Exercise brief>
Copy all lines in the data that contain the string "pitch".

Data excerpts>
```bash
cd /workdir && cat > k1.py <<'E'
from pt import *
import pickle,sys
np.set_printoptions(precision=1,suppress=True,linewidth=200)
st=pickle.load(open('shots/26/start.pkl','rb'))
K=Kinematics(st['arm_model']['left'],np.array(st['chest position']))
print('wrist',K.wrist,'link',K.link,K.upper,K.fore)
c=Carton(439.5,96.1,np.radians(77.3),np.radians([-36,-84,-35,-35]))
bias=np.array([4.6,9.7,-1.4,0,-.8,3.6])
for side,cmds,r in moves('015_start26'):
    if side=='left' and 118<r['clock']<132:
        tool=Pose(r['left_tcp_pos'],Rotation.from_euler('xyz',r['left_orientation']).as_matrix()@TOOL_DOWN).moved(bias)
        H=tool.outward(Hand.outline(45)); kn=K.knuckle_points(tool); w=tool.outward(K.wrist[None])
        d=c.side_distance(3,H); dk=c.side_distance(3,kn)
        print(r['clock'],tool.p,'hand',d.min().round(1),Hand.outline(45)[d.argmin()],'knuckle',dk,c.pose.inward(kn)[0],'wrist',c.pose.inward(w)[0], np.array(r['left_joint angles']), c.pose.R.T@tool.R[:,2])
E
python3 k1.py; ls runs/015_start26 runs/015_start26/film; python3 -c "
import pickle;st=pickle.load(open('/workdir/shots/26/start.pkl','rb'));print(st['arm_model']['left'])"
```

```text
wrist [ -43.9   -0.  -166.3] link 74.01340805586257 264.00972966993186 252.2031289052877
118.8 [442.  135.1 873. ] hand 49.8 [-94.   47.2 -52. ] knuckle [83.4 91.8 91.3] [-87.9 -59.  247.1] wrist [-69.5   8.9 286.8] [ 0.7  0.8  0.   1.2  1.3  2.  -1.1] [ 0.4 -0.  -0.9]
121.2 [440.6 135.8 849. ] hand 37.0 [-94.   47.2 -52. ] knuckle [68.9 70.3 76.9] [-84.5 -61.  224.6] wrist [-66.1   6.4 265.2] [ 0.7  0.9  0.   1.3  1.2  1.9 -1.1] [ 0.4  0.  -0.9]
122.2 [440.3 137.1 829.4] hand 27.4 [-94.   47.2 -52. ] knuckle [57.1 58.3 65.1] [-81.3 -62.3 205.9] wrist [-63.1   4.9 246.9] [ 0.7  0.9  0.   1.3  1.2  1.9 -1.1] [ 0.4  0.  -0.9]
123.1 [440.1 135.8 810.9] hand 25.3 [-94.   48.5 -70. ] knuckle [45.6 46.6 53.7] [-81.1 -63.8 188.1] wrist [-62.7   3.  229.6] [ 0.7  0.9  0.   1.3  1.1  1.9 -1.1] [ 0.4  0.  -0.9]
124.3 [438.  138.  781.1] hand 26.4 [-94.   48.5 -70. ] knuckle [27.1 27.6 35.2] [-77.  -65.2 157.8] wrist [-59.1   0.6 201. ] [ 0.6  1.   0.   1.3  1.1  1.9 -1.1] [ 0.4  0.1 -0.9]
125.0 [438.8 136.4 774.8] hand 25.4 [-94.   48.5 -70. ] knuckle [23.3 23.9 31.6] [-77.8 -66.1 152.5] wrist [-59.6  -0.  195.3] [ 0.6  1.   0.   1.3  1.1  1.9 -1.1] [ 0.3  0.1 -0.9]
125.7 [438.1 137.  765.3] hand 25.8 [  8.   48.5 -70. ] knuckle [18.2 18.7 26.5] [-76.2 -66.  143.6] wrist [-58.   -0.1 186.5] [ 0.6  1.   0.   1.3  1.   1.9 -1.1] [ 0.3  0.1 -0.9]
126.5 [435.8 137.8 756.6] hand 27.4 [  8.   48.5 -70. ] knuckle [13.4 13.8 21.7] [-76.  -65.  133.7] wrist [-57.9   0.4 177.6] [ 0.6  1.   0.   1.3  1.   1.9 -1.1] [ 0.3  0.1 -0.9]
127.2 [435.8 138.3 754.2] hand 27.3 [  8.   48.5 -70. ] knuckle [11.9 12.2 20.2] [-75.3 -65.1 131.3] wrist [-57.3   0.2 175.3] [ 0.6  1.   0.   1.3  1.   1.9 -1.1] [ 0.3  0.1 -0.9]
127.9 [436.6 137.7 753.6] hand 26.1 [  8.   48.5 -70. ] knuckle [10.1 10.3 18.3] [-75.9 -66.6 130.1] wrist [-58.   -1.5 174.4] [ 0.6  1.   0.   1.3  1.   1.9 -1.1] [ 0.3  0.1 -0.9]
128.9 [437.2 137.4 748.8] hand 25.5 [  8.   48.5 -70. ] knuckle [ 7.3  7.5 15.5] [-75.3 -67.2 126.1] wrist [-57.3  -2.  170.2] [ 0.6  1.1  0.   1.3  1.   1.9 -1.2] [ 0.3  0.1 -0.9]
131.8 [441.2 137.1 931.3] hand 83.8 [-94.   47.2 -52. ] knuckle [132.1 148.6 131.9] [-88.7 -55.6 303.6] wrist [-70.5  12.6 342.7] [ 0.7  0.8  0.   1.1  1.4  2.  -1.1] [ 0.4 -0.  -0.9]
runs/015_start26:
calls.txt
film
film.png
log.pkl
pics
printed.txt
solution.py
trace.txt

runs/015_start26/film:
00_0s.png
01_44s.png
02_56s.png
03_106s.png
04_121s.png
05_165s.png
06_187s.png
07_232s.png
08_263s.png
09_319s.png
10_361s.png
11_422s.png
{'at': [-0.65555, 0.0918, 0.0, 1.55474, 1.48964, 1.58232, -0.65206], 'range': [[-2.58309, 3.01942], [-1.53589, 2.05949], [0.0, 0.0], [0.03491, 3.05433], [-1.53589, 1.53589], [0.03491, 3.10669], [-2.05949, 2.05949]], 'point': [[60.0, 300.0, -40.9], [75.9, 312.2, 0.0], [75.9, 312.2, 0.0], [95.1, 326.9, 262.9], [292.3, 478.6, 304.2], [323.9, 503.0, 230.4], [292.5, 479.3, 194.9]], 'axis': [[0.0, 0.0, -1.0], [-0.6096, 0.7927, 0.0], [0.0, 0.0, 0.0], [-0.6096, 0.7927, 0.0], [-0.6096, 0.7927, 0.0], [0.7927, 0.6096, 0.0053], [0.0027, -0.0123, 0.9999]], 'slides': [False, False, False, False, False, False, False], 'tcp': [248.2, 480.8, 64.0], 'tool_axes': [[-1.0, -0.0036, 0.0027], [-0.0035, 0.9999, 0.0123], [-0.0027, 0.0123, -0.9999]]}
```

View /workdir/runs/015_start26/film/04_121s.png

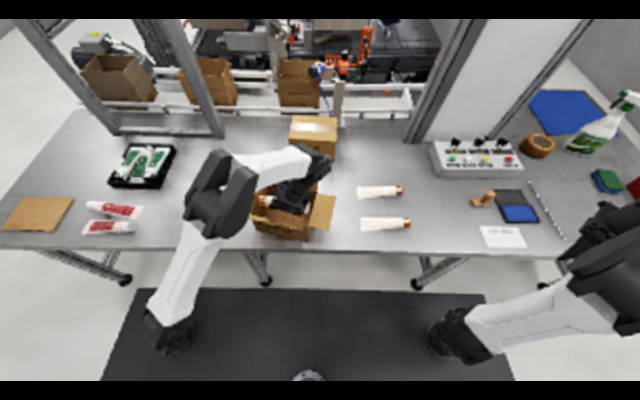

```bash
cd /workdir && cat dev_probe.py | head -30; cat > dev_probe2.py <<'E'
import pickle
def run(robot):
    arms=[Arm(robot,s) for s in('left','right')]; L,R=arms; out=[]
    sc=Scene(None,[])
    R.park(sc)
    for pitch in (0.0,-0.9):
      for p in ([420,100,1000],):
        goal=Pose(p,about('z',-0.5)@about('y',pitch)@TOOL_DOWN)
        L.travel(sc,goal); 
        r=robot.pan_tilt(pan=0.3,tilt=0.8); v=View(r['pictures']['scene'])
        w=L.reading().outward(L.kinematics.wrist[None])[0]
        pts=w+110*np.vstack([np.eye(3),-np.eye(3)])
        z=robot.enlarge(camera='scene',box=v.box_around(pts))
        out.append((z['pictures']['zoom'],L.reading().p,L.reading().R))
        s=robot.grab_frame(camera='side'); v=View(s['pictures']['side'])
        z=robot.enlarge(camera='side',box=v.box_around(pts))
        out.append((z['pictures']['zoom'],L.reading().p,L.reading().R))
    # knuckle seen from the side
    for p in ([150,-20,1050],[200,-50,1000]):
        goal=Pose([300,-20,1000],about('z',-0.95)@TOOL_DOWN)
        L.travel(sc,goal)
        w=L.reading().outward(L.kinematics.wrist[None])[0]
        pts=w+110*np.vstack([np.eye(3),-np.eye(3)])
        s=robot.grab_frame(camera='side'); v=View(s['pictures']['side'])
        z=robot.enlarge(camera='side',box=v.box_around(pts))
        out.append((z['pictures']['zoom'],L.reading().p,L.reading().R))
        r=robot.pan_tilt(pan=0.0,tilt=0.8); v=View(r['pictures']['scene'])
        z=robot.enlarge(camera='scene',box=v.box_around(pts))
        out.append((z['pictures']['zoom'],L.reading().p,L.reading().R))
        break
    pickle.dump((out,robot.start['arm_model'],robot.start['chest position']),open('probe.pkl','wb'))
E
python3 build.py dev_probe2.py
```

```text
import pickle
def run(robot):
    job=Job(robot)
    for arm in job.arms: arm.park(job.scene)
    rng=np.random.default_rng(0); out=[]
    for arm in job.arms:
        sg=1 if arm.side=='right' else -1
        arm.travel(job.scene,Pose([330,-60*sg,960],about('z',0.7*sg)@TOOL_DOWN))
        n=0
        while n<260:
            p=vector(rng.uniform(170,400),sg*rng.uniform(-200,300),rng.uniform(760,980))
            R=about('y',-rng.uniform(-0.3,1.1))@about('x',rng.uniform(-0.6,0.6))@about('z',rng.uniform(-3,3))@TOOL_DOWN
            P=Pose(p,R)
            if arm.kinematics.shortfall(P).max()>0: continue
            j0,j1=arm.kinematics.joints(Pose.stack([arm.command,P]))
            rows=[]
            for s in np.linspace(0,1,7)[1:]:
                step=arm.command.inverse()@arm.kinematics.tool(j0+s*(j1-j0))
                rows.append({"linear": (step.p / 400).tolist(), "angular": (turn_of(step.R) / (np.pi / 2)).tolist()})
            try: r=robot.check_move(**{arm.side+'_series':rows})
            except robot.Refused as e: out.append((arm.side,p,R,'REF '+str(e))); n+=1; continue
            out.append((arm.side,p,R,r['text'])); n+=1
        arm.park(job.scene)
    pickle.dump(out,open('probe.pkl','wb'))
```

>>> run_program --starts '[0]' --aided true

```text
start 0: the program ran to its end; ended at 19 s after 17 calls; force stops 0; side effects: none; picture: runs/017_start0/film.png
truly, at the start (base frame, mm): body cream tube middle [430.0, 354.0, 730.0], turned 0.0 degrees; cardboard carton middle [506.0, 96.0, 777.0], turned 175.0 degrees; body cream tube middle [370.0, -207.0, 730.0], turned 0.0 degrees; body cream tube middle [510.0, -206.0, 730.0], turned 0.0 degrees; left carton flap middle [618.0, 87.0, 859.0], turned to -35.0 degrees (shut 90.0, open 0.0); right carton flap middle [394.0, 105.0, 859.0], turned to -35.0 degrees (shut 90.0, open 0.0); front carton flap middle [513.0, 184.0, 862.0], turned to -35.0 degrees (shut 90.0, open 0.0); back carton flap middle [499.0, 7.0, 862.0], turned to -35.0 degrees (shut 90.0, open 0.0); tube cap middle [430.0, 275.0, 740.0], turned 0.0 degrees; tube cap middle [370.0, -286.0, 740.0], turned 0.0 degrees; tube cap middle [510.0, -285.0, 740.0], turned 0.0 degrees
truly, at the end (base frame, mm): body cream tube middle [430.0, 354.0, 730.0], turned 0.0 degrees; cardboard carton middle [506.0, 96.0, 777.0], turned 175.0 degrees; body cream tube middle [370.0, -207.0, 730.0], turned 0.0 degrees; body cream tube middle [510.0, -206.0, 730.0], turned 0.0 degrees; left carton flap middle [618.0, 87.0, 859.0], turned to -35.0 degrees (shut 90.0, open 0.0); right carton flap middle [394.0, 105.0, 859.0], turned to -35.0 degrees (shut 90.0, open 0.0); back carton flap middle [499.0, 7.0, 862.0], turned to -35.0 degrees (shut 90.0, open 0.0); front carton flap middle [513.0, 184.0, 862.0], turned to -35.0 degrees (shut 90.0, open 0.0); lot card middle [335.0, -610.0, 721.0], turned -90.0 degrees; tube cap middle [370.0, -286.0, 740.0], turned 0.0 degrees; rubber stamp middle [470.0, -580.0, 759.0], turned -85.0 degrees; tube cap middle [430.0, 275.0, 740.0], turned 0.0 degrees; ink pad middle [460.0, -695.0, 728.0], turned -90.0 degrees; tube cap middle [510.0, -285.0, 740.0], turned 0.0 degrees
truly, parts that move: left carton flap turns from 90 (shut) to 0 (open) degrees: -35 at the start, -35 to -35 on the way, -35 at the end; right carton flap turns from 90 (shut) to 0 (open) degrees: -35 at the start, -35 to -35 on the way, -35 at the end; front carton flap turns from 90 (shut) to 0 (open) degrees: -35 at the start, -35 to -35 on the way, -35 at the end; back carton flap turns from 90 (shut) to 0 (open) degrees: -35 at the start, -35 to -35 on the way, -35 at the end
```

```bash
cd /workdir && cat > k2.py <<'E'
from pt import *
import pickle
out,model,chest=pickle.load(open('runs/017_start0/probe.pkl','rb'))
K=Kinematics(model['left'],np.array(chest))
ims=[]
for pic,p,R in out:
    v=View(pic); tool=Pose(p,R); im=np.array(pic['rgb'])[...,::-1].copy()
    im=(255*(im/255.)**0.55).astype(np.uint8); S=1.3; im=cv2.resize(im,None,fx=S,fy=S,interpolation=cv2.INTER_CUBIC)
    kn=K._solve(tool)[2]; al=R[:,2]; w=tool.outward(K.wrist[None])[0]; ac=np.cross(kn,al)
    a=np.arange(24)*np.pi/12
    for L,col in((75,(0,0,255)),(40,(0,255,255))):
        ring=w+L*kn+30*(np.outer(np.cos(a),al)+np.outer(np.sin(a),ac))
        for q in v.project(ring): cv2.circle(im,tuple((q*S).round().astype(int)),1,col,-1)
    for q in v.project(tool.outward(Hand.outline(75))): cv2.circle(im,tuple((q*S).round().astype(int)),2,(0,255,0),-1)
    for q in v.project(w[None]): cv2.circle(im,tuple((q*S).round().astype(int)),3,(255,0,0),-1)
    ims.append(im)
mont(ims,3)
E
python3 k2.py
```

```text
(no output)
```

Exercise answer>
    for pitch in (0.0,-0.9):
        goal=Pose(p,about('z',-0.5)@about('y',pitch)@TOOL_DOWN)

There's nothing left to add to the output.